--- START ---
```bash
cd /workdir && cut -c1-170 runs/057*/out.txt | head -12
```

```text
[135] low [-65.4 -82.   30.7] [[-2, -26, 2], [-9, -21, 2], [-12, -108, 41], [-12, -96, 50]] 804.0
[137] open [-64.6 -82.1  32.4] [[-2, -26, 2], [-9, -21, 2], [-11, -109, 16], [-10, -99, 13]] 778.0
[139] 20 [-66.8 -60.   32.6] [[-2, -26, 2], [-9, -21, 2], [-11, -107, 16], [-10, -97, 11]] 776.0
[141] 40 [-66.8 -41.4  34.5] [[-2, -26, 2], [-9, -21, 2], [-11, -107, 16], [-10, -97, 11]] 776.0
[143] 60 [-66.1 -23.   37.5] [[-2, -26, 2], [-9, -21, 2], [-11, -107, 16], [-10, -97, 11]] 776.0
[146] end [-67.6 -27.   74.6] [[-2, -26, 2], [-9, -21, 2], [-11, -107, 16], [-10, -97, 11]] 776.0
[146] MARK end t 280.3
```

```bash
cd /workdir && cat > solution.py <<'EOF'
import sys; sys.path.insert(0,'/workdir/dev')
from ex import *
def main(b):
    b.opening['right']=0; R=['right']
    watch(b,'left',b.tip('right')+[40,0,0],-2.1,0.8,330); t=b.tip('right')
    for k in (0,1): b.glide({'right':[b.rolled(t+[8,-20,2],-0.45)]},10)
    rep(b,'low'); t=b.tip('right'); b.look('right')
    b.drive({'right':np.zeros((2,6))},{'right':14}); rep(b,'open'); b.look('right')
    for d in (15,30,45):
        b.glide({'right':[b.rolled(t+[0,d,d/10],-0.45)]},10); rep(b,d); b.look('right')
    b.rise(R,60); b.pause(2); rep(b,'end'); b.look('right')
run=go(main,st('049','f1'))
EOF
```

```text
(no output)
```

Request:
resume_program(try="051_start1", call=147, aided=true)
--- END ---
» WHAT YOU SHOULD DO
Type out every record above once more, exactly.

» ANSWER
```bash
cd /workdir && cut -c1-170 runs/057*/out.txt | head -12
```

```text
[135] low [-65.4 -82.   30.7] [[-2, -26, 2], [-9, -21, 2], [-12, -108, 41], [-12, -96, 50]] 804.0
[137] open [-64.6 -82.1  32.4] [[-2, -26, 2], [-9, -21, 2], [-11, -109, 16], [-10, -99, 13]] 778.0
[139] 20 [-66.8 -60.   32.6] [[-2, -26, 2], [-9, -21, 2], [-11, -107, 16], [-10, -97, 11]] 776.0
[141] 40 [-66.8 -41.4  34.5] [[-2, -26, 2], [-9, -21, 2], [-11, -107, 16], [-10, -97, 11]] 776.0
[143] 60 [-66.1 -23.   37.5] [[-2, -26, 2], [-9, -21, 2], [-11, -107, 16], [-10, -97, 11]] 776.0
[146] end [-67.6 -27.   74.6] [[-2, -26, 2], [-9, -21, 2], [-11, -107, 16], [-10, -97, 11]] 776.0
[146] MARK end t 280.3
```

```bash
cd /workdir && cat > solution.py <<'EOF'
import sys; sys.path.insert(0,'/workdir/dev')
from ex import *
def main(b):
    b.opening['right']=0; R=['right']
    watch(b,'left',b.tip('right')+[40,0,0],-2.1,0.8,330); t=b.tip('right')
    for k in (0,1): b.glide({'right':[b.rolled(t+[8,-20,2],-0.45)]},10)
    rep(b,'low'); t=b.tip('right'); b.look('right')
    b.drive({'right':np.zeros((2,6))},{'right':14}); rep(b,'open'); b.look('right')
    for d in (15,30,45):
        b.glide({'right':[b.rolled(t+[0,d,d/10],-0.45)]},10); rep(b,d); b.look('right')
    b.rise(R,60); b.pause(2); rep(b,'end'); b.look('right')
run=go(main,st('049','f1'))
EOF
```

```text
(no output)
```

Request:
resume_program(try="051_start1", call=147, aided=true)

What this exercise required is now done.